Scientists from the Cambridge Institute for Medical Research looked at patterns of genes that were turned on and off in patients with autoimmune diseases and found similarities with those seen in people with chronic infection, such as hepatitis C, and cancer: in other words, they have shown that the same process of T cell ‘exhaustion’ known to be involved in the immune response to chronic infection and cancer is also important in many autoimmune diseases.

However, the researchers found a key difference: an exhausted immune response toward infection results in worse outcome – the infection persists; for autoinflammatory diseases, the opposite is true – an exhausted immune response results in a milder course of the disease, with fewer relapses.

Dr Eoin McKinney, a Wellcome Trust-Beit Research Fellow from the Department of Medicine at the University of Cambridge, first author of the study, explains: “We know that the way our bodies respond to infection and to autoimmune diseases differs between individuals. In part, we believe this is due to a process known as T cell exhaustion. For effective treatment, we need to exhaust our T cell responses in autoimmune diseases – and hence limit the attack on our body – and to reverse exhaustion when the fight is against unwanted invaders, such as viruses or cancer.”

During chronic infection, blocking the inhibitory signals can restore CD8 cells to begin fighting again and clear chronic infection. The researchers were able to show in vitro that, by enhancing the same inhibitory signals, CD8 cells could be made exhausted, which should limit damage to the body that characterises autoimmune disease.

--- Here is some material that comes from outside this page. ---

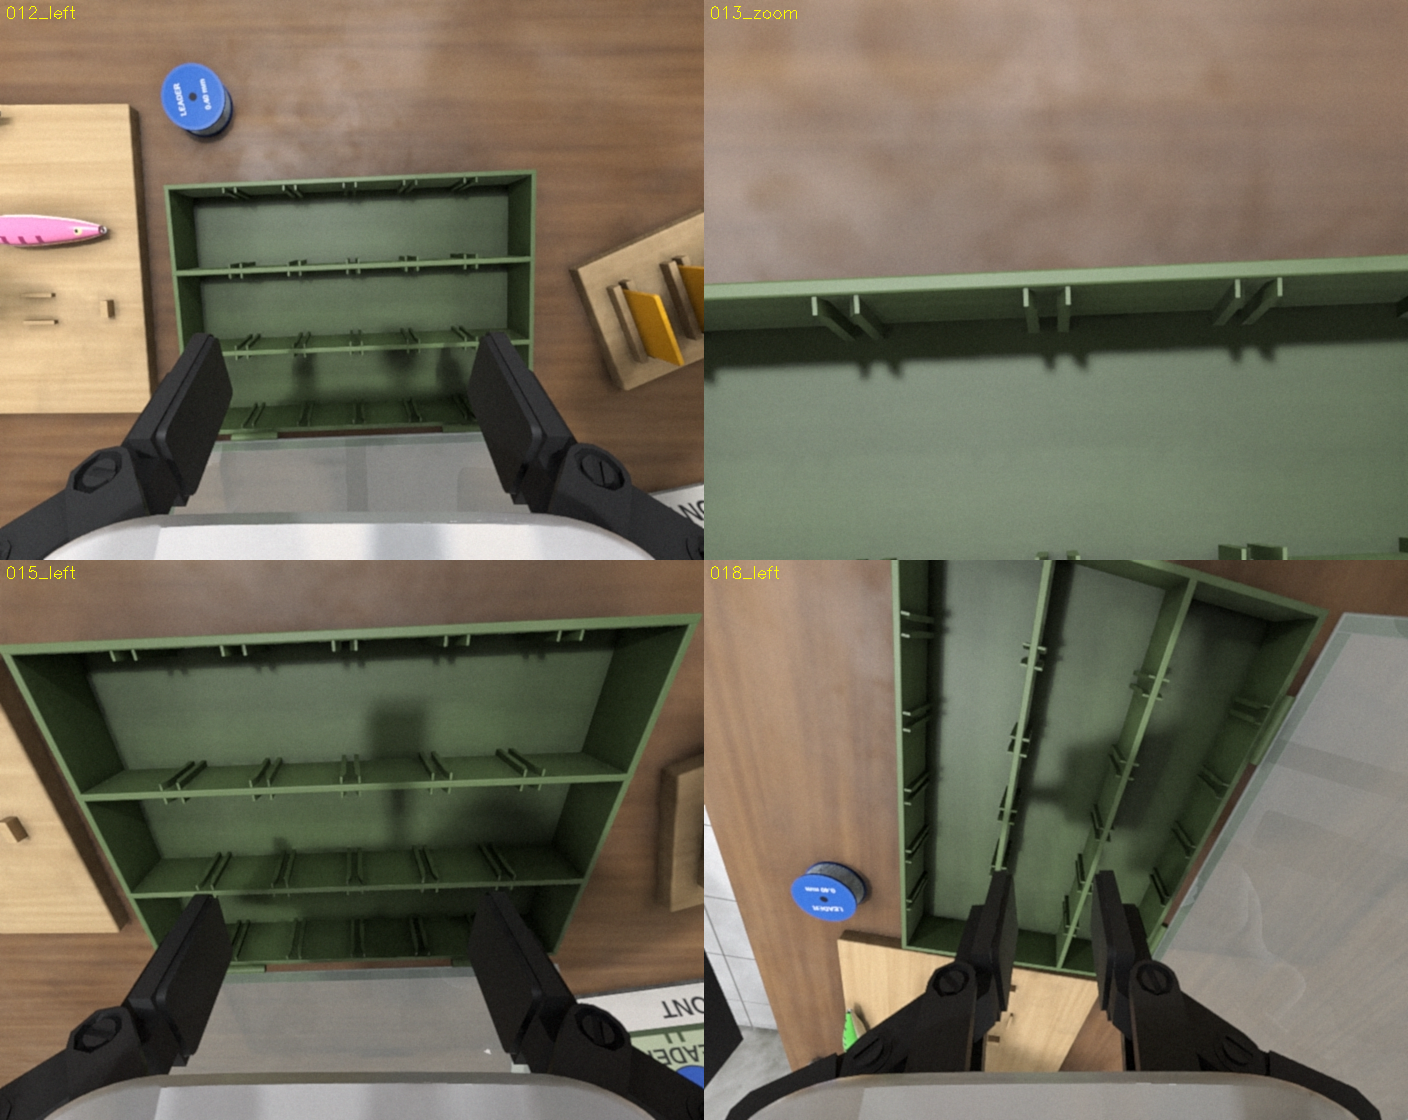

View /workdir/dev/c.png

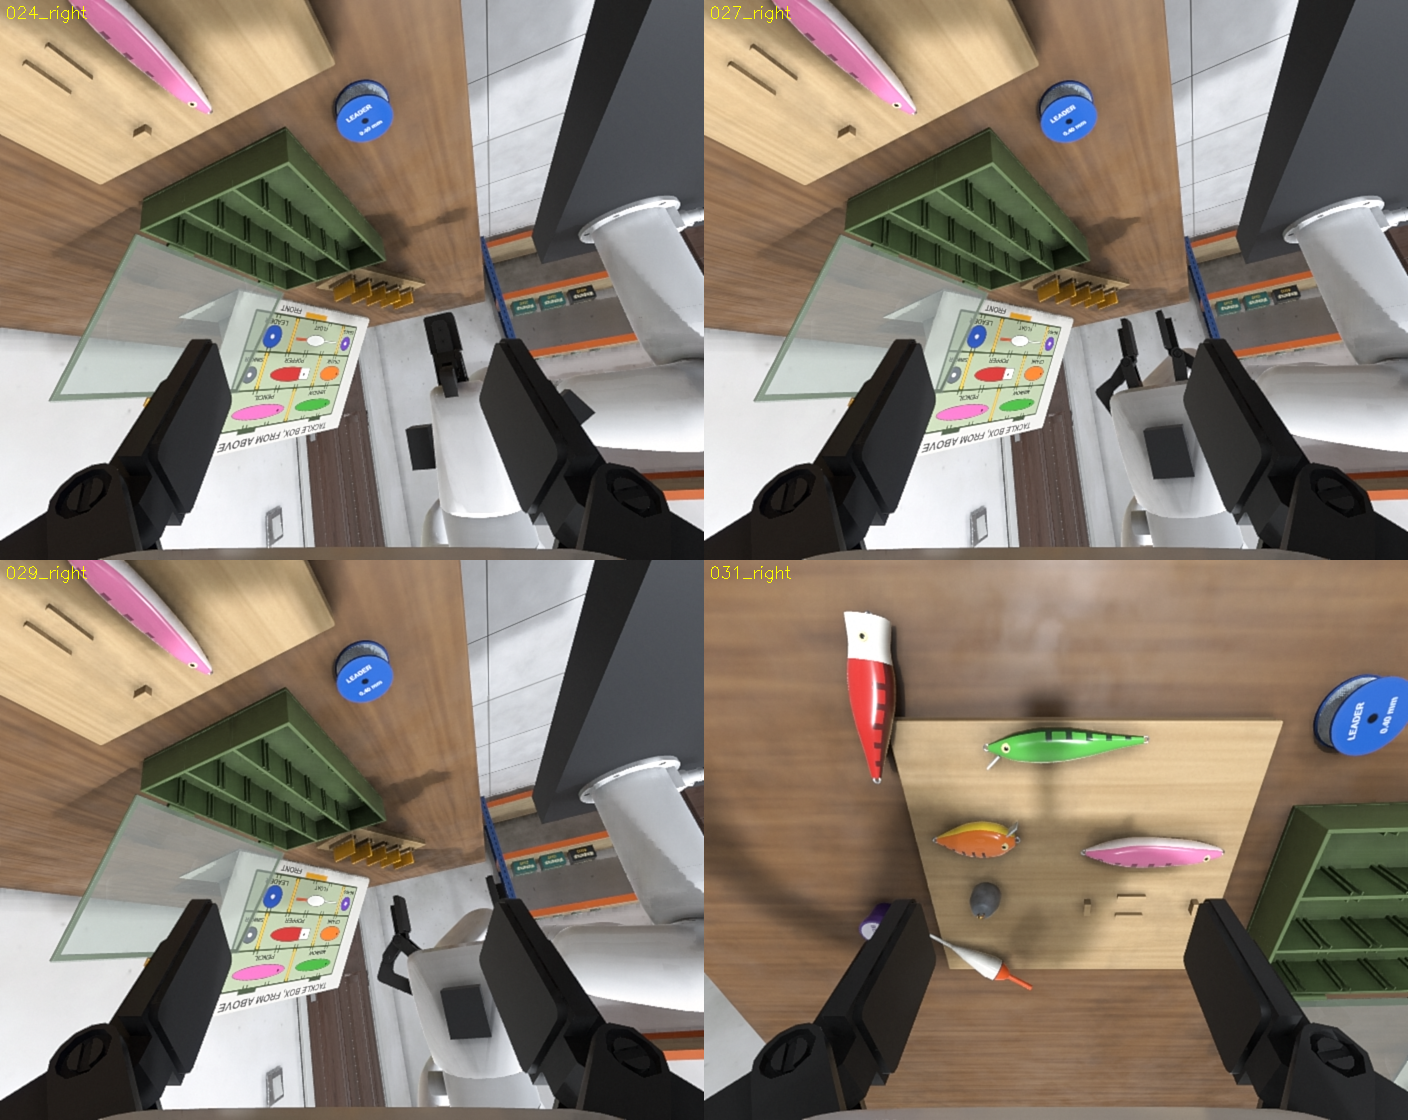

The team believe their discovery could help doctors better target medicines at patients with autoimmune disease. At the moment, when a patient presents with such a disease for the first time, doctors have no way of predicting what their long-term future holds. Patients whose T cells exhibit signs of exhaustion early in the course of disease have a better long-term outcome, and thus might require less treatment. Conversely those with ‘non-exhausted’ T cells at diagnosis do badly in the long term, and may benefit from more intensive or novel therapy. The team at the Department of Medicine has commenced a trial, supported by the Wellcome Trust, that applies this approach to patients with inflammatory bowel disease to see whether it can guide their treatment and improve their clinical outcome.

Professor Ken Smith, lead author of the study and Head of the Department of Medicine, says: “We believe the clinical implications of this study could be profound. A test based on the concept is soon to enter the clinic, and we are exploring new treatments for autoimmunity based on manipulating T cell exhaustion. A focus on T cell exhaustion in cancer has led to a revolution in treatment and a multi-billion dollar industry. We now implicate the same pathways in determining long term patient outcome in autoimmune and inflammatory diseases, which afflict up to one in ten of the population over the course of their lives.”